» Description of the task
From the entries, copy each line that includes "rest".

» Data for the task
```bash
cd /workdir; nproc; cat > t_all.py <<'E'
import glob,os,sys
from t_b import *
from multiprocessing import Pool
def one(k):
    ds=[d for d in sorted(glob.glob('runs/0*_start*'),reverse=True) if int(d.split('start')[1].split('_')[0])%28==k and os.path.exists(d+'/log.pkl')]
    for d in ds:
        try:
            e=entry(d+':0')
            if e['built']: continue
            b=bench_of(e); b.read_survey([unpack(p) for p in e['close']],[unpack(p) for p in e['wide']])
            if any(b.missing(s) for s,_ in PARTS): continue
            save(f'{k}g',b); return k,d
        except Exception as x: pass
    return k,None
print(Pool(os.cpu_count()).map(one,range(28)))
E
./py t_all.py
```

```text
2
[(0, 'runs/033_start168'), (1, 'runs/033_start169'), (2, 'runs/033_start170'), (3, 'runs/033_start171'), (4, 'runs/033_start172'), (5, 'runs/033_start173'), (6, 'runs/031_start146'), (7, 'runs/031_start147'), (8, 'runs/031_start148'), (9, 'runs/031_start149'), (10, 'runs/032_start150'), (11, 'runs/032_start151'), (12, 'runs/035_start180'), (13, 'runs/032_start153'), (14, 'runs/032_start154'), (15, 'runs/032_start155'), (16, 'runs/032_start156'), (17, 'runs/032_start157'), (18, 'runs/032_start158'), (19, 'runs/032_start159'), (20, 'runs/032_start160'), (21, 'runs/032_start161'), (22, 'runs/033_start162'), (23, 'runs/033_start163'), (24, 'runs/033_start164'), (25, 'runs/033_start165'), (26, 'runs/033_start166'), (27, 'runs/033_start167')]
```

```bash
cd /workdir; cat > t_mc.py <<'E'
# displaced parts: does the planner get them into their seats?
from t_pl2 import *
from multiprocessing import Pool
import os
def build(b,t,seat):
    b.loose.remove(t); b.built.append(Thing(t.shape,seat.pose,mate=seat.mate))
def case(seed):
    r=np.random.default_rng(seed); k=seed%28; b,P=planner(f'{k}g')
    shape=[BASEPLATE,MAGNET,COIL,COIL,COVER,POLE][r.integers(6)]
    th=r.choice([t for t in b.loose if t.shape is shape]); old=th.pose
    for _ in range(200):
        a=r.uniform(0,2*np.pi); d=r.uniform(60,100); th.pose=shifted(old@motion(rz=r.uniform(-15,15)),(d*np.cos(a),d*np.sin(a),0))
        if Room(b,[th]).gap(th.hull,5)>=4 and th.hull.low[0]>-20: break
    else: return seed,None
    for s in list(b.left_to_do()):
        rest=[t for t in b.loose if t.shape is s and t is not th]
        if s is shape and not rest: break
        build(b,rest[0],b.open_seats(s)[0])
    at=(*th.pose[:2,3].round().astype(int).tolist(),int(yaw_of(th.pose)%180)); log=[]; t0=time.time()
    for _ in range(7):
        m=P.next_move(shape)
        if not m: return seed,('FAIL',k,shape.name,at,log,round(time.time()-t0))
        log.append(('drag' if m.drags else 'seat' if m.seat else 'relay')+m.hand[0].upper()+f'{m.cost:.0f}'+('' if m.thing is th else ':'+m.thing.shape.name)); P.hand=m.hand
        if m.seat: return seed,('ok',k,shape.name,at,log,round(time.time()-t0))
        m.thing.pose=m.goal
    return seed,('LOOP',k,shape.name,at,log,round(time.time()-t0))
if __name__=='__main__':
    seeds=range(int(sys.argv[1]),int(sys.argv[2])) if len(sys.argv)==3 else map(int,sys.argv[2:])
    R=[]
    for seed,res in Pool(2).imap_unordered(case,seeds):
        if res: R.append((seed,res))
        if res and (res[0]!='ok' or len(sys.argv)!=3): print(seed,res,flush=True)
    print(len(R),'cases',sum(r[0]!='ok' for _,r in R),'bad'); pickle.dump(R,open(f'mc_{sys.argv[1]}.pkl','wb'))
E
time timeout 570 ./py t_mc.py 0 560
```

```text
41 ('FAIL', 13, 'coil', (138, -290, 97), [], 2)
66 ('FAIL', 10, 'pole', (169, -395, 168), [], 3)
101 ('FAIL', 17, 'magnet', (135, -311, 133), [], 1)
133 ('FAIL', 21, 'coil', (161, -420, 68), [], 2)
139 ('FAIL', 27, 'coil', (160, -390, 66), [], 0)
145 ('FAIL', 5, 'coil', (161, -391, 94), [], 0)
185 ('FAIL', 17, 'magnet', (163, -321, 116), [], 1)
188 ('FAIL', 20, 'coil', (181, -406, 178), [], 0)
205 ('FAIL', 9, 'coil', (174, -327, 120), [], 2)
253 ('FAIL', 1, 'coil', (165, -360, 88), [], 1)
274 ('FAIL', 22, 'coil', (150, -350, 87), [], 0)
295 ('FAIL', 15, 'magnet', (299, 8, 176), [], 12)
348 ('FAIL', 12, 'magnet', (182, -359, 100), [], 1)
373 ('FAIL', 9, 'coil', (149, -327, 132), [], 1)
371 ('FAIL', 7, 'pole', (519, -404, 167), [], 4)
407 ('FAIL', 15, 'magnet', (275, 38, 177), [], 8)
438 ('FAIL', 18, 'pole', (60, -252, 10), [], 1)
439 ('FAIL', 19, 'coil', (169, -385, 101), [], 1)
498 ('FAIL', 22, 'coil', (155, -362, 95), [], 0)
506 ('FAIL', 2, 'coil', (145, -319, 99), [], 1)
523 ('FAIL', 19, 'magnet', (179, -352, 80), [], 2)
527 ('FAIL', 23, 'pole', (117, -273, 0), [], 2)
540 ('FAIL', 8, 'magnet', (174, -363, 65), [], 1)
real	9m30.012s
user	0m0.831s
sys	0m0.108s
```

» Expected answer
        rest=[t for t in b.loose if t.shape is s and t is not th]
        if s is shape and not rest: break
        build(b,rest[0],b.open_seats(s)[0])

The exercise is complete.